Authors: Aparajita Bharti & Nikhil Iyer
Published: May 19, 2022 in the Economic Times
The Justice Sri Krishna Committee Report on a Free and Fair Digital Economy, which was the basis for the Personal Data Protection Bill, was released in July 2018. Until then, India had 16 unicorns – startups with a valuation of US$ 1 billion or more. Since then, there have been 84 more unicorns (as of May 2022). The upcoming law on data protection, currently under deliberation by the Ministry of Electronics and Information Technology, must create a conducive growth environment so that India’s startup ecosystem keeps thriving.
Broadly speaking, this law will set industry standards for data protection, resulting in enhanced customer trust in the digital economy. However, some provisions in the Personal Data Protection Bill 2019 and the Joint Parliamentary Committee’s (JPC) 2021 report merit a deeper discussion around the implications especially for India’s start-ups.
Startups around the world use various services and plug-ins to conduct their business efficiently, ranging from services that help with sending emails to customers, shipping, marketing, payments, etc. Often, these services are offered by global tech companies, who may be using foreign servers for their purposes, and who send processed data back to India to the concerned startup. Going by the JPC’s suggestions, these entities may need to obtain the DPA’s approval for each contract or scheme to be used for cross-border data transfers, which may deny approval on grounds of ‘public policy’ or ‘state policy’. This is an onerous requirement, which will require substantial resources from both the startups, and the Government. It is especially worrisome as the export-focused Information Technology/ IT enabled Services industries are crucial cogs in India’s growth story. Over half of these exports are to the USA, with another quarter to Europe.

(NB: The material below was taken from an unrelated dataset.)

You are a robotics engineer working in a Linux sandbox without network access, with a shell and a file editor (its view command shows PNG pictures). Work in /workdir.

There is also immense uncertainty over how non-personal data (NPD) will be regulated. NPD is data which is stripped of any personally identifiable information or which is anonymised, e.g. weather data, geospatial data, telemetry data, travel data, etc. The ability to process this data in innovative and creative ways, often through proprietary methods is important for startups, for which they invest significant technical and financial resources. Any law which mandates sharing of NPD, is bound to affect their incentives to invest in data collection, storage, analytics, etc., as it will interfere with the companies’ intellectual property rights over their datasets. This provision can also make Indian start-ups less attractive to global funders.
Further, neither does the current Bill, nor the JPC’s suggestions, forbid the Central Government from accessing foreign data once it is in India. This has raised concerns that India may not meet data adequacy requirements – essentially, it may fail to offer adequate protection to data that is imported into India for processing. Indian startups that look to process the world’s data will find these as impediments, as other countries may forbid their companies from sending citizens’ data to India.
Another cause of concern is for start-ups focused on building products for children. According to the Bill, Indian companies creating products and services for children in edtech, gaming, social media, etc. will have to contend with a high age of consent at 18 years, even as other countries allow children to consent to data processing at a much younger age- 13 in the USA, or 16 years, as under the GDPR in Europe. India’s current Bill also puts a blanket ban on profiling children, making customisation of services difficult, e.g., to use AI to offer customised programs for children in a classroom as per their learning abilities – further disincentivising innovation for this target group.
With regulatory ambiguity on key issues, the Indian startup story is at a crossroads today. On the one hand, recent months have indicated that the market is bullish about their prospects, going by the investments they have attracted. Investors have backed startups across a range of sectors – fintech, SaaS, e-commerce, travel, healthcare, education, etc., many of which have become unicorns. On the other hand, by imposing such requirements, we risk tempting Indian founders to register their startups outside India to avoid onerous compliance. An overzealous data protection framework can, therefore, undo decades of progress that the Indian start-up ecosystem has made.
While the Indian government’s aspiration to be a global thought leader in tech regulation is appreciable, straying too far from global benchmarks can have unintended economic consequences. One hopes that the next version of the Bill that the Government brings to Parliament, will take into account the aspirations of India’s entrepreneurs, to whom we are looking to create millions of jobs of the future.